3 Hemi-desmosome: for better adhesion of the basal cell membrane to
the basal lamina; includes a plaque and tonofilaments.
4 Gap junction/nexus: where two cells' membranes come closely
together with only a 2 nm gap bridged by 'connexons' allowing ions,
nucleotides, and amino acids to pass from cell to cell for coupling and
coordination of many cells' activities.
5 Tight junction (resembles a zonula occludens but is not
always belt-like): outer parts of two cells' membranes are fused together
thereby occluding the intercellular cleft.
6 Plication/folding and interdigitation of the adjoining cells'
folded membranes.
7 Glycocalyx in the usual 20 nm cleft existing between membranes where
specialized attachment are absent.
8 Cell bridges with true cytoplasmic continuity: seen only rarely,
e.g., between spermatids.
9 Fascia adhaerens: at intercalated discs of cardiac muscle.

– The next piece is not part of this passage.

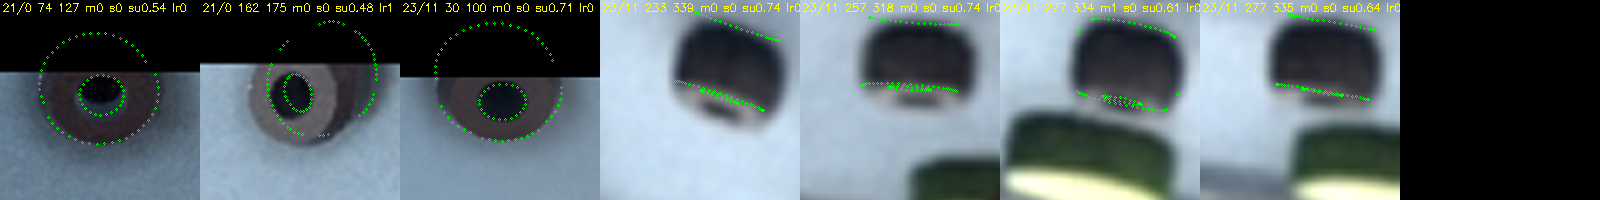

2 Attachments: function and observation
l Attachments provide for:
- mechanical strength;
- barriers to the indiscriminate passage of materials, and thus the
possibility of selective transport;
- formation of intercellular compartments, e.g., bile canaliculus;
- communication for migration, differentiation, function and exfoliation.
But, for repair and normal cell replacement, cells move relative to one
another and must break their attachments. Also, white blood cells can pass
between them.
2 Something (glycocalyx + ?) appears as a black line between cells treated
with silver nitrate and sunlight. This outlines well the individual cells,
e.g., in a stretched mesothelial sheet. Otherwise, cell membranes are not
easily seen in LM except in the kidney collecting tubules. Elsewhere,
the nuclei and their spacing are often the only guides to the number and
shape of the cells and their layering. Even so, the pseudostratified
epithelia show that this guide is fallible.
E METAPLASIA
l Metaplasia in any tissue is a change (usually abnormal) from one
distinctive tissue to another, at a definite site after development is over.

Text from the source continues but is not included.